Is religion not something people bother with as much now? Because very often I find that if I don't get Stonehenge and/or open Piety, I will be hard pressed to get a religion with decent beliefs. However, I suspect that this reliance may be costing me in terms of getting cities up faster. Piety as a tree really bugs me - it's really all about the Reformation belief but if you open it you slow yourself down AND you'll probably not get first pick of the Reformation beliefs anyway...
 
I think games just take longer now, and mostly because the changes in the economics system lead to a stunted start. A slow start in a game of exponential growth makes a huge difference.

Used to be that you can start working on your economy from turn 1 on all games with a riverside capital, as they grew they added gold along the way with the majority of tiles, or just being coastal.
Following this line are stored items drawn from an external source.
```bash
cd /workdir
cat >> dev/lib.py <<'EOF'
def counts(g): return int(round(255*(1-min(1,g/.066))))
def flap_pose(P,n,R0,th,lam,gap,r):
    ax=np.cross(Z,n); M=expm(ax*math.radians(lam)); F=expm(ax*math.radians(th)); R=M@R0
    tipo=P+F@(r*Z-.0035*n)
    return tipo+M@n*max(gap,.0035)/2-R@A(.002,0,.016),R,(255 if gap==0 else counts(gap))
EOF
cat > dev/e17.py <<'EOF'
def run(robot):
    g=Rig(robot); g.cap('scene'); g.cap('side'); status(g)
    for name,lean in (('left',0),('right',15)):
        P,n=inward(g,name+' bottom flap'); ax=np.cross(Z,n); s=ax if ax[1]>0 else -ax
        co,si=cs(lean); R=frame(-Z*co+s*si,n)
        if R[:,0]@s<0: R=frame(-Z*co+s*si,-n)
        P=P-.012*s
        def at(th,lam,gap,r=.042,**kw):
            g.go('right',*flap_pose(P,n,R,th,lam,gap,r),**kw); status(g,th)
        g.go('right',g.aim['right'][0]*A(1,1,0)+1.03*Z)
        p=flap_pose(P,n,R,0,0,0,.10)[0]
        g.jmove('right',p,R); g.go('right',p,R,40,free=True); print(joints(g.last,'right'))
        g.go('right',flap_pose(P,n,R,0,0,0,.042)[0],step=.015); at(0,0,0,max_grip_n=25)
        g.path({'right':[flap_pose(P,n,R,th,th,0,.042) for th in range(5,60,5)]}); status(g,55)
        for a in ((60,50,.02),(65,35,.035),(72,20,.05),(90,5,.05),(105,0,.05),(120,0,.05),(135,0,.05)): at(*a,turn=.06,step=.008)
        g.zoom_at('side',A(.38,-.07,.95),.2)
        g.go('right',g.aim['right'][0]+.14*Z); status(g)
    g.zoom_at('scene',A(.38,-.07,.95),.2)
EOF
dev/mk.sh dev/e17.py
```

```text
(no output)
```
And trading redundant resources for lump sum 240, just shy of half a settler or one-and-a-fifth archers, led to quickly establishing an empire and easily creating an early rush force.

My standards used to be domination = turn 200 or prior, diplomatic = turn 240 or prior, space = turn 285 or prior, and culture = turn 299 or prior. Anything else I considered to be a loss, and in 70 G&K games, equally divided among the 4 victory conditions (no time victory) the average victory was about turn 220 and I've never needed to hit turn 300. In 12 games of BNW, my average victory is around turn 265, I've only beaten turn 200 once (Mongol dom on donut map), and have had to exceed turn 300 just once but by quite a few turns (Enrico diplo on 327, Venice is fun but can he win a game by 250, or even 300?)
 
Try building settlers instead of the GL and get the NC up by T95 and you will see a marked improvement in your game. There is a nice window while researching the early lux techs to put out 2-3 settlers as you head up to phylo, then you can just make a few archers for defense while phylo finishes.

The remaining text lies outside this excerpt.